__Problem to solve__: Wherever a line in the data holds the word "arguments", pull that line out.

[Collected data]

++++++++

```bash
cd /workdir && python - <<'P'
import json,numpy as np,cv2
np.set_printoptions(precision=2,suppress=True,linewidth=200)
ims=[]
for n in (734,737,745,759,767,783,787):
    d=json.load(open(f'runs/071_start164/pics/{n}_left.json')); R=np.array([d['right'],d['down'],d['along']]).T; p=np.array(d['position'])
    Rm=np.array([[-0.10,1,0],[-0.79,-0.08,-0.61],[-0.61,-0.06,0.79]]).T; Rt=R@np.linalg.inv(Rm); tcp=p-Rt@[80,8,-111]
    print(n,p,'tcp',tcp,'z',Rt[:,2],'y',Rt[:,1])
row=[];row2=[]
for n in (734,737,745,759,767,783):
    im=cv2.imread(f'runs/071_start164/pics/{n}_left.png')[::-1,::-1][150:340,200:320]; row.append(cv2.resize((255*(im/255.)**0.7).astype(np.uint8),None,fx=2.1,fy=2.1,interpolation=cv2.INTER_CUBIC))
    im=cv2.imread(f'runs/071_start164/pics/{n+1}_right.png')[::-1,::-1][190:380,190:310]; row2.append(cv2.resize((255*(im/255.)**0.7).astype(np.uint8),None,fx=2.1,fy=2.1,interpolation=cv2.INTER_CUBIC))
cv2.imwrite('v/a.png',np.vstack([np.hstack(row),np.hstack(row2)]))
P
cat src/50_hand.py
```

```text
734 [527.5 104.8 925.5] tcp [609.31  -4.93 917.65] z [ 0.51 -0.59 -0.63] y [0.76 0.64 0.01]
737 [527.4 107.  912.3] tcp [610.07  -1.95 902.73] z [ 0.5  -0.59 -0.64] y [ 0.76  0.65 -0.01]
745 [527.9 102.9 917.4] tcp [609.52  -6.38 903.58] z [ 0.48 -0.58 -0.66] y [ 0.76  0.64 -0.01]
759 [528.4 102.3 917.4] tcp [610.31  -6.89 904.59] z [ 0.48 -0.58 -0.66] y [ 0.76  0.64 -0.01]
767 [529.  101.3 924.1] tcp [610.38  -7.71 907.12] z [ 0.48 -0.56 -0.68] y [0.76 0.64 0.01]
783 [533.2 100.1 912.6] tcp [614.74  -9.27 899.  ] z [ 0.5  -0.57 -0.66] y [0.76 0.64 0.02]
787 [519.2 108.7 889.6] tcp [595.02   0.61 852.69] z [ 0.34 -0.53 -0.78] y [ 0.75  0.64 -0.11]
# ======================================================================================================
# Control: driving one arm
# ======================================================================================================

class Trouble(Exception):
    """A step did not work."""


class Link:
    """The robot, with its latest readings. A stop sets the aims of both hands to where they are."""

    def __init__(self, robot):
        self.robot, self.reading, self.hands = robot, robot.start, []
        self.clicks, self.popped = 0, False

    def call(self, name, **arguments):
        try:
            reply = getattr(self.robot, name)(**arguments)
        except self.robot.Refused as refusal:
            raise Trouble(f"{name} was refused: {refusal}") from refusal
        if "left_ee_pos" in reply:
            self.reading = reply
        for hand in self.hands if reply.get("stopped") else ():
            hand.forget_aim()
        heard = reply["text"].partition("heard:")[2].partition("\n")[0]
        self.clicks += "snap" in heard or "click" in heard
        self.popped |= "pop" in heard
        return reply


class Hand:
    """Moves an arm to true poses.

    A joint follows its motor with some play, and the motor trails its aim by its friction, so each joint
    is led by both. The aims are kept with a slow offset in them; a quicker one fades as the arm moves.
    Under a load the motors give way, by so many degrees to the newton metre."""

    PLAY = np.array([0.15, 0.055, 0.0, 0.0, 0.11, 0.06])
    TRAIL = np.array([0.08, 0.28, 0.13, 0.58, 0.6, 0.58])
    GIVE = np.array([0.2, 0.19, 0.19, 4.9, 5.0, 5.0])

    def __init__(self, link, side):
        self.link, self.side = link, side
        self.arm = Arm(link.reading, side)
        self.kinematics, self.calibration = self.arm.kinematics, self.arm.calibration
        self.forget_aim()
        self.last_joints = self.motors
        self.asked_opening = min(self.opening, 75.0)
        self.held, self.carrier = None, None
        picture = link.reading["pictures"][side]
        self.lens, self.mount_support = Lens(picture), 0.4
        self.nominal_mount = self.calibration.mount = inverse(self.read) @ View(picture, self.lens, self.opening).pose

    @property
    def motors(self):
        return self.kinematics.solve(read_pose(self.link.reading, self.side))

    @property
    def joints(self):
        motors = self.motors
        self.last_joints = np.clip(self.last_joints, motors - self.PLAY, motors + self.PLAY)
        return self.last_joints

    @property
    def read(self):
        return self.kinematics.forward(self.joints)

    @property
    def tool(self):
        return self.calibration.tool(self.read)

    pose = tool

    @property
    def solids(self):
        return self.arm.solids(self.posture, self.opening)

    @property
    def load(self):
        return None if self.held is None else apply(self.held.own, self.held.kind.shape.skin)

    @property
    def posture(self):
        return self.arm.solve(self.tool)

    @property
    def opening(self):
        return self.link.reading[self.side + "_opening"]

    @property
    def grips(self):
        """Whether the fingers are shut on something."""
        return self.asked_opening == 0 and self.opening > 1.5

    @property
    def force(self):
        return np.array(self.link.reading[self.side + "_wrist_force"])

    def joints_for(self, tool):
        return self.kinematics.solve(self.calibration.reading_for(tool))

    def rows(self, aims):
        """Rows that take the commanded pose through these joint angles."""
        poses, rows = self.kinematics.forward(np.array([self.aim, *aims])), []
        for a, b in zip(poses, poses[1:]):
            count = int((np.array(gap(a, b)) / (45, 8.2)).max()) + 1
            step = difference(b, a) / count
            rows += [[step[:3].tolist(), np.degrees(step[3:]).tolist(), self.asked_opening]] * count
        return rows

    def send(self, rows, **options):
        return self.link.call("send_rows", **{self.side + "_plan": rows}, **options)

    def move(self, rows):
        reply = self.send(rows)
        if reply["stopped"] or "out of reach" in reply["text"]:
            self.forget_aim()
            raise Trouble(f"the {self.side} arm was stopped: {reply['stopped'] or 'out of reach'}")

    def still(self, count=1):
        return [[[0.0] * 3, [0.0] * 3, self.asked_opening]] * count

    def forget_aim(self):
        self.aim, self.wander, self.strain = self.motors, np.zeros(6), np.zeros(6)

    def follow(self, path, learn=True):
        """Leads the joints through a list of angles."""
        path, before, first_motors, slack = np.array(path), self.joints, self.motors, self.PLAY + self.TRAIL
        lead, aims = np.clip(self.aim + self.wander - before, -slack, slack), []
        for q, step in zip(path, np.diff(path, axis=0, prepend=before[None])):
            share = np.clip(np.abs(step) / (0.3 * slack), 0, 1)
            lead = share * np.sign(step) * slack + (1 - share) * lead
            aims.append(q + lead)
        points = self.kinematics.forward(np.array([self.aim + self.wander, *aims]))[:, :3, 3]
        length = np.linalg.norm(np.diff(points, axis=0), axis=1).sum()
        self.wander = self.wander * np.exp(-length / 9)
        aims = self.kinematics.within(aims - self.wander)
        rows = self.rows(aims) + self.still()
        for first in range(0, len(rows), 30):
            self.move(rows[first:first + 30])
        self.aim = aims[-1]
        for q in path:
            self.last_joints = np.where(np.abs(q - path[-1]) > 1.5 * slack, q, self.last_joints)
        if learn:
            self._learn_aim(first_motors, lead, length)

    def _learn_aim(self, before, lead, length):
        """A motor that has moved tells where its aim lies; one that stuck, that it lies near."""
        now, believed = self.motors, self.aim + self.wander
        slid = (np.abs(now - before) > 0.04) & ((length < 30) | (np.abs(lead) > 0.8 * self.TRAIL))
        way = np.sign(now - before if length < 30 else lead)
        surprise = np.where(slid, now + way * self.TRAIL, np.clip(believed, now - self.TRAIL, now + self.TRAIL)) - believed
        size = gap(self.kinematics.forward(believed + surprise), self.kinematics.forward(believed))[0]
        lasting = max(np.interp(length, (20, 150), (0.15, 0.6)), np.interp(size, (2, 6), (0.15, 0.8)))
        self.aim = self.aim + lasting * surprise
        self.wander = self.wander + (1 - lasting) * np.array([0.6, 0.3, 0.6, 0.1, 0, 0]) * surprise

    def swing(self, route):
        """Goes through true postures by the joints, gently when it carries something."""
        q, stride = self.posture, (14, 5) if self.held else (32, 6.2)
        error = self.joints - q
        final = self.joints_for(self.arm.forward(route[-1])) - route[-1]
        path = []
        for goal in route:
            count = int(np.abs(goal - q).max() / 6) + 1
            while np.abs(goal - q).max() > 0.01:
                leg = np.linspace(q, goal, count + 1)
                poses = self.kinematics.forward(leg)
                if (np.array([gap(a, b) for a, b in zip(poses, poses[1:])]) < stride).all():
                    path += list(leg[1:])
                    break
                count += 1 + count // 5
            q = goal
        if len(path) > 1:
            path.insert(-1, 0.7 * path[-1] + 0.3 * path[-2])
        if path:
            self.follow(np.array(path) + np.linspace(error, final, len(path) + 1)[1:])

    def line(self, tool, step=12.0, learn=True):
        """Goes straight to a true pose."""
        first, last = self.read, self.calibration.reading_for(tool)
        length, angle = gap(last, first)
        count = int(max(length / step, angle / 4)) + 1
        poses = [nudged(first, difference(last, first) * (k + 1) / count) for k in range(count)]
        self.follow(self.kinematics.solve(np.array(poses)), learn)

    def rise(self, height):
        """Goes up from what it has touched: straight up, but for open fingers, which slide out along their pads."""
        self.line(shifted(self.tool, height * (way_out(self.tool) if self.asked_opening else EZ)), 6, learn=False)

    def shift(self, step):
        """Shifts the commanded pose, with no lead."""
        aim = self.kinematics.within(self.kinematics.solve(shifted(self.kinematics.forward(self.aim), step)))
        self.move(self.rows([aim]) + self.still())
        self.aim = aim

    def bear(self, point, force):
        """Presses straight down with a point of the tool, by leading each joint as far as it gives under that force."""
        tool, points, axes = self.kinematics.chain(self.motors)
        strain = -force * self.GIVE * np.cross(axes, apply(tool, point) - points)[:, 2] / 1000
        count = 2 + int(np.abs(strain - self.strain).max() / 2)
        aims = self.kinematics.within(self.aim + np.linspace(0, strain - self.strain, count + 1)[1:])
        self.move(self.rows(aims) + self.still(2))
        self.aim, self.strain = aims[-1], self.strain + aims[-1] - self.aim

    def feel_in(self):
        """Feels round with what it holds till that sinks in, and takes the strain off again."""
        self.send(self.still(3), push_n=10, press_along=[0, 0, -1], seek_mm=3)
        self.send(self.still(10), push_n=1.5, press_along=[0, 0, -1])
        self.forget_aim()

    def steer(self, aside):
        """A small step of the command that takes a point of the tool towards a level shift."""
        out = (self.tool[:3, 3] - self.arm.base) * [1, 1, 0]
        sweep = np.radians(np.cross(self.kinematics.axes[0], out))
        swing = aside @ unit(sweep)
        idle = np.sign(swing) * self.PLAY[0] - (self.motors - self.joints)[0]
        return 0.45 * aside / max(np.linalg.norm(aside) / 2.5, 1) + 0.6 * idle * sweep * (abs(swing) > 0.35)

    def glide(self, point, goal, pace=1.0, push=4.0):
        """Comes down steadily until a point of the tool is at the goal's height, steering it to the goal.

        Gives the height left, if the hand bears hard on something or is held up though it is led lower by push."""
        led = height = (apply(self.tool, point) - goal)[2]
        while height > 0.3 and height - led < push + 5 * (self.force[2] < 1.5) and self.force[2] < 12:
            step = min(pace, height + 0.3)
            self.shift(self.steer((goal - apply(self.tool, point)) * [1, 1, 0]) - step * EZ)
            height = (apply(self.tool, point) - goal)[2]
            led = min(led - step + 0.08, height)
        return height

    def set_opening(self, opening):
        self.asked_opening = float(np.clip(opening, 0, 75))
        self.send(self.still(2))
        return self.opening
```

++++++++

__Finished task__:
    def call(self, name, **arguments):
            reply = getattr(self.robot, name)(**arguments)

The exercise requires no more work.